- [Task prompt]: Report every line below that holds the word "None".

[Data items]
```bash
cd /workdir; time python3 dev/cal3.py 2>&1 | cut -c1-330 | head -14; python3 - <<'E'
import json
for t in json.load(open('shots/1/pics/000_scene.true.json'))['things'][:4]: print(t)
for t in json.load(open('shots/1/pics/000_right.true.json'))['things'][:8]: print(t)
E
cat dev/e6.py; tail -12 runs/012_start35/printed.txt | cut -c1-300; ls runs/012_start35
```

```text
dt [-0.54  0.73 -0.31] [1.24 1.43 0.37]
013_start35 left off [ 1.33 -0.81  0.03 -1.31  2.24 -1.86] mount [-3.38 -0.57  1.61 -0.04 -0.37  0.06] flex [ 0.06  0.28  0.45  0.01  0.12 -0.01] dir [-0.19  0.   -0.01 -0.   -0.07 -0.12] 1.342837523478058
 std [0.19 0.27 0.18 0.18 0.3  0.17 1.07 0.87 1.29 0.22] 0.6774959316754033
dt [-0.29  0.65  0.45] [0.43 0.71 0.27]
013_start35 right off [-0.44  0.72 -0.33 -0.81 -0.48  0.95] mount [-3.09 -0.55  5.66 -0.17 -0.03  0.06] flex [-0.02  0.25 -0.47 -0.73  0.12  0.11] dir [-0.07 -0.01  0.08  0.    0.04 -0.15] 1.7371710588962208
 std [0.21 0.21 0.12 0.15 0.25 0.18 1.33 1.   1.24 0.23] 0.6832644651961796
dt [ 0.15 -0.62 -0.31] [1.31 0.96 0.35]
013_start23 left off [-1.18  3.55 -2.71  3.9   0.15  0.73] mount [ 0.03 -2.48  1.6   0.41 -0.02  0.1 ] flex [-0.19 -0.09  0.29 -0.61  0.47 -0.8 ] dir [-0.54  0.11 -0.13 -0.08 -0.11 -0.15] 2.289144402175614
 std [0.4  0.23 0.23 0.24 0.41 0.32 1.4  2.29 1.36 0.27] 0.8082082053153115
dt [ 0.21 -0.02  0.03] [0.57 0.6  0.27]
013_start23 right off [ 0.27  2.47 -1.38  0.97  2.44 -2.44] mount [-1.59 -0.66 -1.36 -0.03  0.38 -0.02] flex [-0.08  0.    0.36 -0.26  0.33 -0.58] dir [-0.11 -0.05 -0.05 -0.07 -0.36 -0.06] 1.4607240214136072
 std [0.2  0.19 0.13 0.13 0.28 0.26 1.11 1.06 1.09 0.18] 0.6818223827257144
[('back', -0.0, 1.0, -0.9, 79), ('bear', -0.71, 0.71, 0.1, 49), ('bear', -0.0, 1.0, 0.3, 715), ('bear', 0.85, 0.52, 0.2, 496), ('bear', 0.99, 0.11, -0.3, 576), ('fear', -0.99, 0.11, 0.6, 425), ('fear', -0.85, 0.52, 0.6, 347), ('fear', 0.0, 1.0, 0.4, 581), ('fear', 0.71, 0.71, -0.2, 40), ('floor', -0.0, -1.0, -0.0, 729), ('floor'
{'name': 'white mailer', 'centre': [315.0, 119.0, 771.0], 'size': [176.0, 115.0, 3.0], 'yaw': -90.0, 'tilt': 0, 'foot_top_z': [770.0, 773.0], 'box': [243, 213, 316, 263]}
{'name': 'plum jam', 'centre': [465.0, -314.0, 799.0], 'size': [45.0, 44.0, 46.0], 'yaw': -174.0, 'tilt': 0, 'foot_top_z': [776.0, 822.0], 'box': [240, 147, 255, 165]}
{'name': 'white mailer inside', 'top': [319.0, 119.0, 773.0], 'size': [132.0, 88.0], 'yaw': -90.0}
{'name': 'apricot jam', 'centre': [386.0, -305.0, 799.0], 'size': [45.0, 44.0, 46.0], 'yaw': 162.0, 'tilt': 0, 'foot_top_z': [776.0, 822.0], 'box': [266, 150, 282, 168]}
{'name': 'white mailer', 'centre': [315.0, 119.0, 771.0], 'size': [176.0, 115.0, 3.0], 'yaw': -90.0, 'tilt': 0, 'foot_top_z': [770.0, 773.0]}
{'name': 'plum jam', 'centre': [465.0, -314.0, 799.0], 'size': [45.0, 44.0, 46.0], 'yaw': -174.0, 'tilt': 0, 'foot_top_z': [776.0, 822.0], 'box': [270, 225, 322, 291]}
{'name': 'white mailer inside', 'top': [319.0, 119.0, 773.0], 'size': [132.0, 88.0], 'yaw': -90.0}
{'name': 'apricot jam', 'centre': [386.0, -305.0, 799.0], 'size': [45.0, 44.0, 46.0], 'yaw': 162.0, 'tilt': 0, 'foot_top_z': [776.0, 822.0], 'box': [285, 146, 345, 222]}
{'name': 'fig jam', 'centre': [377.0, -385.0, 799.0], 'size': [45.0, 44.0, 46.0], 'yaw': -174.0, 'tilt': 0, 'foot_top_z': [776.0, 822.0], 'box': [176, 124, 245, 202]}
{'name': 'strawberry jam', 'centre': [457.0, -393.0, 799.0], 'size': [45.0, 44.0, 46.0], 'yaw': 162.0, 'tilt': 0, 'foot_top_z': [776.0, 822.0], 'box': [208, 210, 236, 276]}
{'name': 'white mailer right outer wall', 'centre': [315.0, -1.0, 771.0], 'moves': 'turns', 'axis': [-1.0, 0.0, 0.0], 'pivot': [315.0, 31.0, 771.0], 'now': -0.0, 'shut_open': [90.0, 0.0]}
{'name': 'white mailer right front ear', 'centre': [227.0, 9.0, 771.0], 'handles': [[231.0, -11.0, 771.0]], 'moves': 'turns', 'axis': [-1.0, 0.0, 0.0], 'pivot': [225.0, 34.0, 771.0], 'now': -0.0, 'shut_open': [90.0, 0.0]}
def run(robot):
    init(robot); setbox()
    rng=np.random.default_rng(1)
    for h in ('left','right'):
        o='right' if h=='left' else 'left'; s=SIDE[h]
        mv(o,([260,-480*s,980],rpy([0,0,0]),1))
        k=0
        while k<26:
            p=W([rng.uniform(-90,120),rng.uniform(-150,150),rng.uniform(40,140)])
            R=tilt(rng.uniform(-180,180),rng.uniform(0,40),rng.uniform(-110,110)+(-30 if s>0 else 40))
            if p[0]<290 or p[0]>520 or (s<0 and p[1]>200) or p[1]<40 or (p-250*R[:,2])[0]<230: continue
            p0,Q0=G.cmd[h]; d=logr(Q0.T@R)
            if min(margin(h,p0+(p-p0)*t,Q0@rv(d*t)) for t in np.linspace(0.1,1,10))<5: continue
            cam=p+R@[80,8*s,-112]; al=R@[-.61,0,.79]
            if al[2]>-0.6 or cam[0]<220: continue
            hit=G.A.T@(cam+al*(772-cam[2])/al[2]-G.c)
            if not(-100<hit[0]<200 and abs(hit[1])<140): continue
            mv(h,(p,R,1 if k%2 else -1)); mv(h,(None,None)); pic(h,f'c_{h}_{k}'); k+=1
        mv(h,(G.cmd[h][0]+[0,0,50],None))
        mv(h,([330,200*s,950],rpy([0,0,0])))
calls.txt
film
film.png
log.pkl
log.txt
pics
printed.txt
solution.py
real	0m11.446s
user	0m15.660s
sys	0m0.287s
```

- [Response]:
            mv(h,(p,R,1 if k%2 else -1)); mv(h,(None,None)); pic(h,f'c_{h}_{k}'); k+=1
        mv(h,(G.cmd[h][0]+[0,0,50],None))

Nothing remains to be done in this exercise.